# ThermalModel

Thermal model object

## Description

A `ThermalModel`

object contains information
about a heat transfer problem: the geometry, material properties, internal heat sources,
temperature on the boundaries, heat fluxes through the boundaries, mesh, and initial
conditions.

## Creation

Create a `ThermalModel`

object using `createpde`

with the first argument `"thermal"`

.

## Properties

`AnalysisType`

— Type of thermal analysis

`"steadystate"`

| `"transient"`

| `"modal"`

| `"steadystate-axisymmetric"`

| `"transient-axisymmetric"`

| `"modal-axisymmetric"`

Type of thermal analysis, specified as `"steadystate"`

,
`"transient"`

, `"modal"`

,
`"steadystate-axisymmetric"`

,
`"transient-axisymmetric"`

, or
`"modal-axisymmetric"`

.

To change a thermal analysis type, assign a new type to
`model.AnalysisType`

. Ensure that all other properties
of the model are consistent with the new analysis type.

`Geometry`

— Geometry description

`AnalyticGeometry`

| `DiscreteGeometry`

Geometry description, specified as `AnalyticGeometry`

for a 2-D geometry
or `DiscreteGeometry`

for a 2-D or 3-D
geometry.

`MaterialProperties`

— Material properties within the domain

object containing material property assignments

Material properties within the domain, specified as an object containing the material property assignments.

`HeatSources`

— Heat source within the domain or subdomain

object containing heat source assignments

Heat source within the domain or subdomain, specified as an object containing heat source assignments.

`BoundaryConditions`

— Boundary conditions applied to the geometry

object containing boundary condition assignments

Boundary conditions applied to the geometry, specified as an object containing the boundary condition assignments.

`InitialConditions`

— Initial temperature or initial guess

object containing the initial temperature assignments within the
geometric domain

Initial temperature or initial guess, specified as an object containing the initial temperature assignments within the geometric domain.

`Mesh`

— Finite element mesh

`FEMesh`

object

Finite element mesh, specified as an `FEMesh`

object.
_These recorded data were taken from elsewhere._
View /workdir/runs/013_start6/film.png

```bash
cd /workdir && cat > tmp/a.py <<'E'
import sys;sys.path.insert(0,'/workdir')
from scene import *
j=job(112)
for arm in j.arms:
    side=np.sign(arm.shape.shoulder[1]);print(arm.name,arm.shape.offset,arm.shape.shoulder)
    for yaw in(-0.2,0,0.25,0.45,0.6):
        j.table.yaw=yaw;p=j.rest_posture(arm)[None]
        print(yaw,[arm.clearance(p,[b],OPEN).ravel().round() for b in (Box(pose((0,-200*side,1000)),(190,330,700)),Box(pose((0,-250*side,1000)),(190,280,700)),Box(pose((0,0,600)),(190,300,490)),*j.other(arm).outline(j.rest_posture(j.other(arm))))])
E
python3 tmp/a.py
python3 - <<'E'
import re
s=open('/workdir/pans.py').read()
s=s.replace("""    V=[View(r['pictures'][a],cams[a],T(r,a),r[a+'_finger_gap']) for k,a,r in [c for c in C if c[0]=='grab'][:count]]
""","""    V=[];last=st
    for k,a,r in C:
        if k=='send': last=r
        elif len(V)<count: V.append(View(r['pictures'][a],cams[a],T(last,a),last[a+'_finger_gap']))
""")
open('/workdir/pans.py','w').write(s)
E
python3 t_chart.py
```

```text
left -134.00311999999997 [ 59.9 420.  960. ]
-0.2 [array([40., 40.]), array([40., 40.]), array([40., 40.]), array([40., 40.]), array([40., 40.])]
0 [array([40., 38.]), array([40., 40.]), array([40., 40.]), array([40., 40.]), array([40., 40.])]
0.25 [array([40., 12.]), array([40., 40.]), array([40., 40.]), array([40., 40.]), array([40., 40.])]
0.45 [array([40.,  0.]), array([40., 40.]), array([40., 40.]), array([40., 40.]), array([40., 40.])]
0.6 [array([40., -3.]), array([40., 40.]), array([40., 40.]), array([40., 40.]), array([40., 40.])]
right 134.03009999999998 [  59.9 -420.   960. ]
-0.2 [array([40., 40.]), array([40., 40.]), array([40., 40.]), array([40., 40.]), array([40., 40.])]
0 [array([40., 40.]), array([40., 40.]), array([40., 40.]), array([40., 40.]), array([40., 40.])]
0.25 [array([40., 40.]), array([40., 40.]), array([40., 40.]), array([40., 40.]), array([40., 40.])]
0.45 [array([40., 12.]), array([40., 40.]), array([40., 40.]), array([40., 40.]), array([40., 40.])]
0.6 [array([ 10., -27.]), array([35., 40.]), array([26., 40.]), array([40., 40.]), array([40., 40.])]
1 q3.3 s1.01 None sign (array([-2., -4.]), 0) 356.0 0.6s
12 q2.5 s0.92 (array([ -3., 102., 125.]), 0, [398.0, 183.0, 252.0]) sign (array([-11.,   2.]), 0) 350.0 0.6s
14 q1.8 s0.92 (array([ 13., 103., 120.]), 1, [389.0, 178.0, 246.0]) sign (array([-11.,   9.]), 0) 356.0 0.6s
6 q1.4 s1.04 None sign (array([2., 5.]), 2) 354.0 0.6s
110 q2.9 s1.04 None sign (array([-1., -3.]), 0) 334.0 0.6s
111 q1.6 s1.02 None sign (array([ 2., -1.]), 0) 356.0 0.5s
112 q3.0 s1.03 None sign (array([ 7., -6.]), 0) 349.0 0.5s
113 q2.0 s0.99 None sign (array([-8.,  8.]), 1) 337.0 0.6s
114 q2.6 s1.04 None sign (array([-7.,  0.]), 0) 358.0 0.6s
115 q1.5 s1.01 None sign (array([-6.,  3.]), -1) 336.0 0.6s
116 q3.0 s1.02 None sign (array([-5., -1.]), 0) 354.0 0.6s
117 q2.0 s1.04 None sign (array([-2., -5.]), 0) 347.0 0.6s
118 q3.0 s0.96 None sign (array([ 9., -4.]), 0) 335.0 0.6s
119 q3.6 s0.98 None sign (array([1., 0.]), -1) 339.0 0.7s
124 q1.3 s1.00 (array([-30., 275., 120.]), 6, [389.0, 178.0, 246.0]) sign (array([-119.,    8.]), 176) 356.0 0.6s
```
For
details, see FEMesh Properties. You create the mesh by
using the `generateMesh`

function.

`StefanBoltzmannConstant`

— Constant of proportionality in Stefan-Boltzmann law governing radiation heat transfer

number

Constant of proportionality in Stefan-Boltzmann law governing radiation heat transfer, specified as a number. This value must be consistent with the units of the model. Values of the Stefan-Boltzmann constant in commonly used system of units are:

SI – 5.670367e-8 W/(m

^{2}·K^{4})CGS – 5.6704e-5 erg/(cm

^{2}·s·K^{4})US customary – 1.714e-9 BTU/(hr·ft

^{2}·R^{4})

`SolverOptions`

— Algorithm options for PDE solvers

`PDESolverOptions`

object

Algorithm options for the PDE solvers, specified as a PDESolverOptions Properties object. The
properties of `PDESolverOptions`

include absolute and
relative tolerances for internal ODE solvers, maximum solver iterations, and
so on.

## Object Functions

`geometryFromEdges` | Create 2-D geometry from decomposed geometry matrix |

`geometryFromMesh` | Create 2-D or 3-D geometry from mesh |

`importGeometry` | Import geometry from STL or STEP file |

`thermalProperties` | Assign thermal properties of a material for a thermal model |

`internalHeatSource` | Specify internal heat source for a thermal model |

`thermalBC` | Specify boundary conditions for a thermal model |

`thermalIC` | Set initial conditions or initial guess for a thermal model |

`generateMesh` | Create triangular or tetrahedral mesh |

`solve` | Solve structural analysis, heat transfer, or electromagnetic analysis problem |

`reduce` | Reduce structural or thermal model |

`linearize` | Linearize structural or thermal model |

`linearizeInput` | Specify inputs to linearized model |

`linearizeOutput` | Specify outputs of linearized model |

## Examples

### Create and Populate Thermal Model

Create a transient thermal model container.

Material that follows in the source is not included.